Campaigns may have lost their most effective — and annoying — outreach tool

“Text messaging — with their markedly high “open rates” — is an especially potent form of political outreach: Since 2016, texting has become one of the most appealing ways for campaigns to engage voters or supporters, especially as so many have ditched their landlines.

But as part of a broader effort to crack down on the fast-growing problem of spam calls and texts, mobile carriers like AT&T, T-Mobile, and Verizon have been rolling out a new policy that affects any business, nonprofit, union, or campaign that intends to send at least 3,000 messages per day.

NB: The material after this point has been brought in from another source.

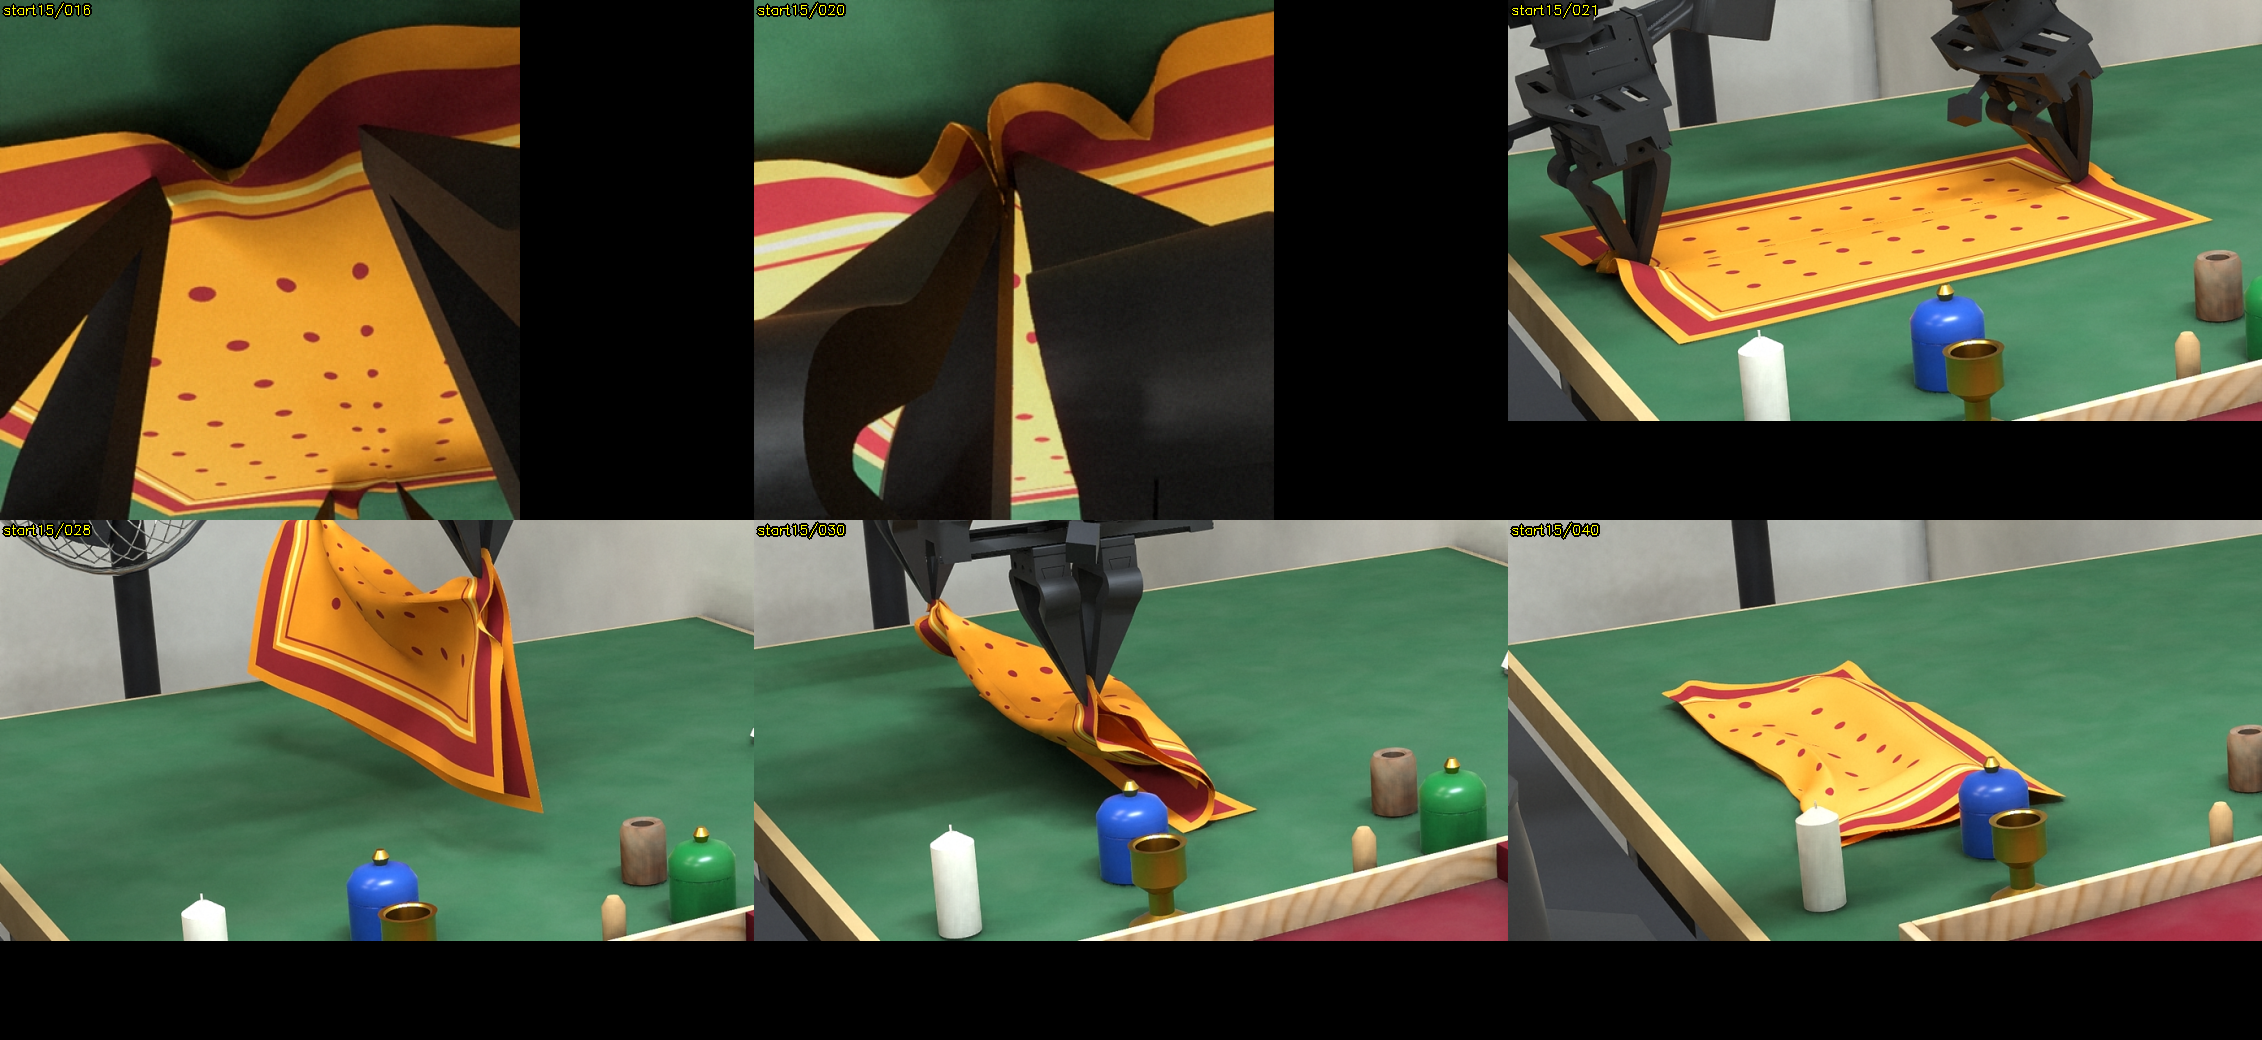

It means that political campaigns and advocacy groups have fewer rights to text you, if you haven’t affirmatively opted in to receive the messages — and it’s causing distress among those groups ahead of the midterms.

The changes — known as “10DLC” for the 10-digit long codes that high-volume businesses and apps use to text local numbers — will require organizations to register with the Campaign Registry, a subsidiary of the Milan-based communications firm Kaleyra. Carriers will impose higher messaging fees and slower delivery rates for any group that fails to register, and in some cases block them from delivering messages altogether.

Every registered group must also limit their texts only to users who have opted-in to receive them, a massive change from the status quo. Progressive groups warn this new requirement will yield dire democratic consequences — particularly for the most marginalized who are typically ignored by elites and politicians. Others suggest these groups have grown too reliant on unsolicited texting, and that it’s not essential to successful mobilization.”

Europe is burning like it’s 2052

“One especially dangerous aspect of the current heat wave is how warm it’s been after sunset. The UK just broke its record for the hottest temperature recorded at night. In many parts of the world, nighttime temperatures are rising faster than daytime heat. This often leads to worse health problems because people find little relief as heat stress mounts.”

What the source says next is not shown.